L’esserino non poteva esserne più raggiante, soprattutto perché aveva anche un grazioso fiocchetto (in stile donna in costume, Anni Trenta) sulla corazza che avrebbe sicuramente rappresentato un ottimo punto di riferimento per cercarlo, nell’eventualità di una sua scomparsa.

“Bene, Mikey! Andiamo a dare a tutti la notizia!”…

 

Non mi aspettavo certamente un silenzio alquanto dubbioso circa la mini avventura capitata trenta minuti prima. Nonostante il mio racconto obiettivo, senza inventare nulla o ingigantire le cose, nemmeno Don o sensei mi avevano creduto.

“Insomma! Che devo fare per un po’ di credito, qui?”- sbottai infine, stufo.

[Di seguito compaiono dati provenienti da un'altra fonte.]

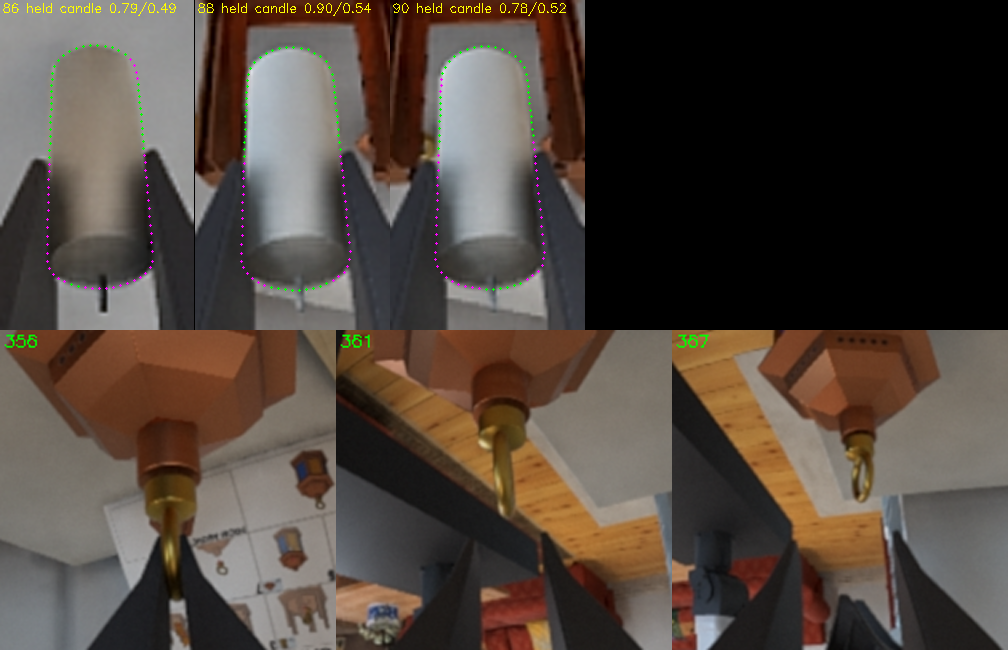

“Non è che non ti crediamo, fratello… è solo che, vedi, è tutto molto irreale. Anche se questo piccolino ha mangiato un po’ della mia pizza, ieri, non mi convincono per niente i suoi salti dal letto al comodino, la sua spiccata intelligenza verso le tue proposte e la morbosità nel voler avere il nome di Mikey.”- elencò Donatello, contando sulle dita.

La mia rabbia era quasi a un livello insopportabile e dubitavo di essere in grado di rilassarmi, come solitamente faceva Leonardo. Anzi, lui continuava a fissare il mio piccolo amico al centro della tavola con aria un po’ incuriosita, nella speranza di trovare a tutti i costi anche un fondo di verità con le mie parole.
Forse da lui potevo avere un appoggio… chissà!

“Io non penso che Raph menta.”- disse poi.

Donnie roteò gli occhi e rispose scocciato: “Ma va, Leo! Sai meglio di me che le tartarughe non fanno questo genere di cose, a meno che non si trattino di creature con più del trentacinque per cento di DNA mutante!”.

Leonardo fece le spallucce mentre si avvicinava al cucinino per servire in tavola un piatto con un ultimo trancio di pizza fredda con salame. Lo guardammo leggermente stupiti, oltre che con un affondo nel cuore nel ricordarci di Mikey e la sua mania di consumare pizza anche a colazione.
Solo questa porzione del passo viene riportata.